Here is a minimal "working" example:

C++ Code:

#include <pybind11/pybind11.h>
#include <pybind11/numpy.h>
#include <boost/interprocess/managed_shared_memory.hpp>
#include <boost/interprocess/allocators/allocator.hpp>
#include <boost/interprocess/containers/vector.hpp>
#include <string>

namespace py = pybind11;
namespace bip = boost::interprocess;

typedef bip::allocator<float, bip::managed_shared_memory::segment_manager> ShmemAllocator;
typedef bip::vector<float, ShmemAllocator> MyVector;

class SharedMemoryManager {
public:
    SharedMemoryManager(const std::string& name, size_t size) 
        : shm_name(name), shm_size(size), shm(bip::open_or_create, name.c_str(), size) {
        
        allocator = new ShmemAllocator(shm.get_segment_manager());
        vector = shm.find_or_construct<MyVector>("MyVector")(*allocator);
        
        if (vector->empty()) {
            vector->resize(100);
            for (size_t i = 0; i < 100; ++i) {
                (*vector)[i] = static_cast<float>(i);
            }
        }
    }

    ~SharedMemoryManager() {
        delete allocator;
        bip::shared_memory_object::remove(shm_name.c_str());
    }

    py::array_t<float> get_array() {
        return py::array_t<float>(
            {static_cast<ssize_t>(vector->size())},
            {sizeof(float)},
            vector->data(),
            py::capsule(this, [](void *) { /* Empty deleter */ })
        );
    }

private:
    std::string shm_name;
    size_t shm_size;
    bip::managed_shared_memory shm;
    ShmemAllocator* allocator;
    MyVector* vector;
};

PYBIND11_MODULE(segfault_example, m) {
    py::class_<SharedMemoryManager>(m, "SharedMemoryManager")
        .def(py::init<const std::string&, size_t>())
        .def("get_array", &SharedMemoryManager::get_array);
}

Python code

import segfault_example

manager = segfault_example.SharedMemoryManager("MySharedMemory", 65536)  # 64KB shared memory

arr = manager.get_array()
print("Array before destruction:", arr[:5])  # This works fine

del manager

# This causes a segmentation fault
print(arr)

Issue

When the manager is deleted (del manager), it destroys the shared memory, and subsequent access to the NumPy array arr causes a segmentation fault, as the memory it refers to has been removed.

Question

Obviously this is an unwanted situation. So I would like to figure out if either the following is possible without copy-on-read when the shared memory is still available:

  • Is there a way to invalidate the numpy array when the shared memory gets destroyed?

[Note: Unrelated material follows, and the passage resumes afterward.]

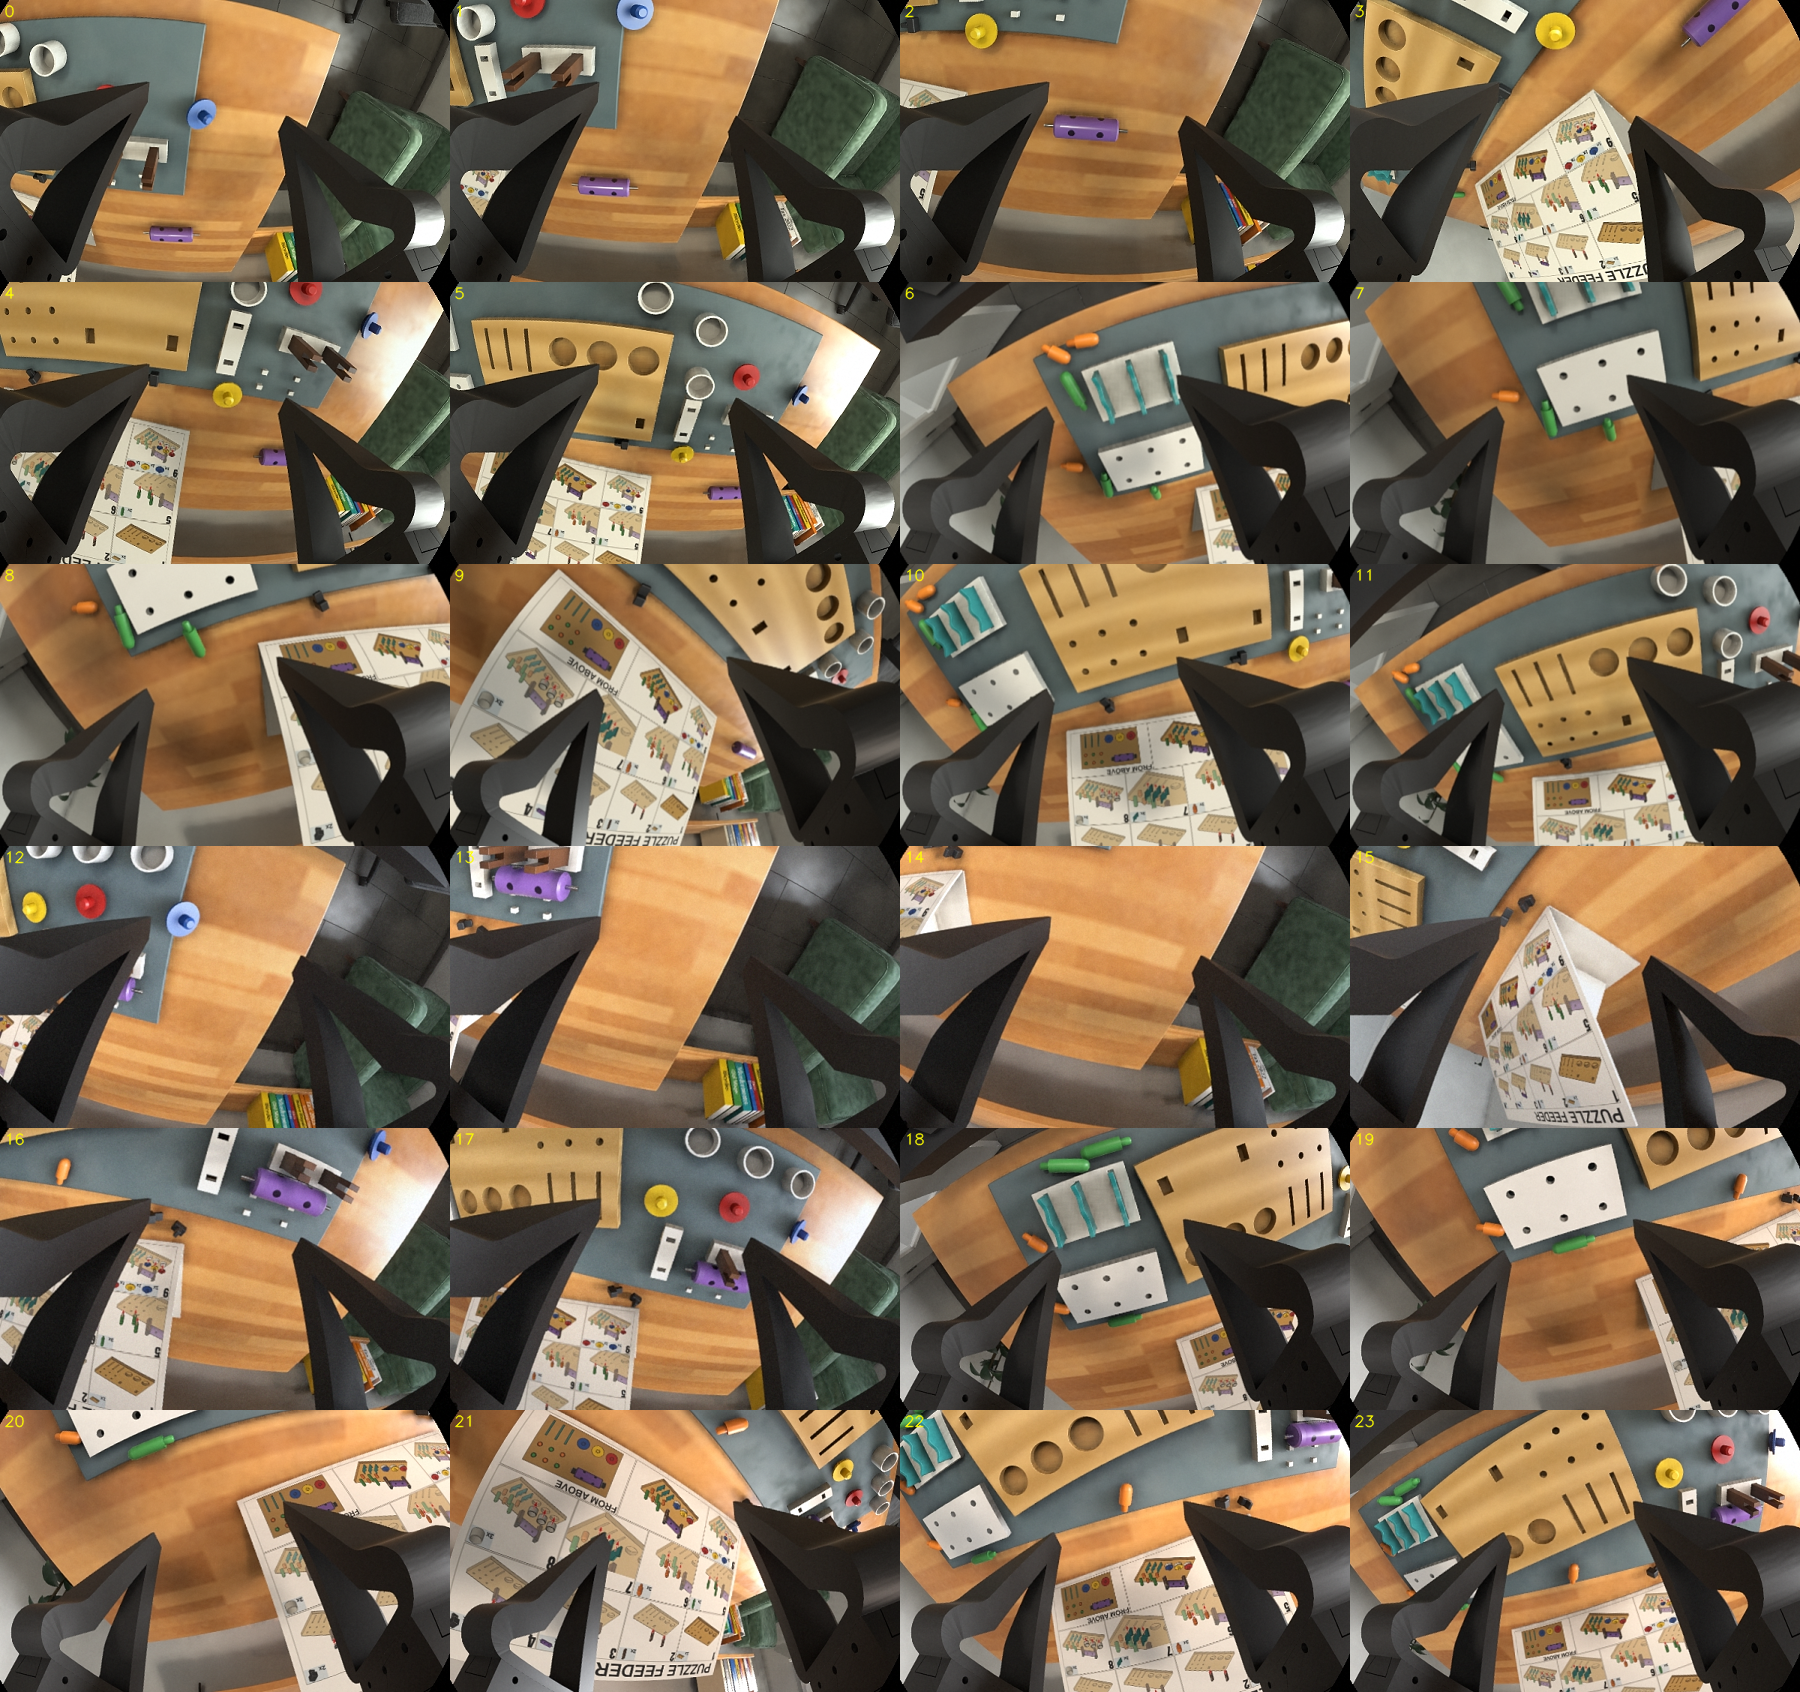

I am able to track the reference counter in python, so I know which of those has been assigned to a variable in python.
  • Based on the reference counter I would be able to copy over the shared memory to local memory before destruction of the shared memory. If I would be able to change the pointer to the numpy array this would also be a suitable solution.
  • Anything else I have not thought of.

What I have tried.

I tried to reassign the data pointer to the array by tracking the pointers in a global variable, but that doesn't seem to have any effect as numpy (probably?) dereferences. Perhaps this can be done with more low level python calls?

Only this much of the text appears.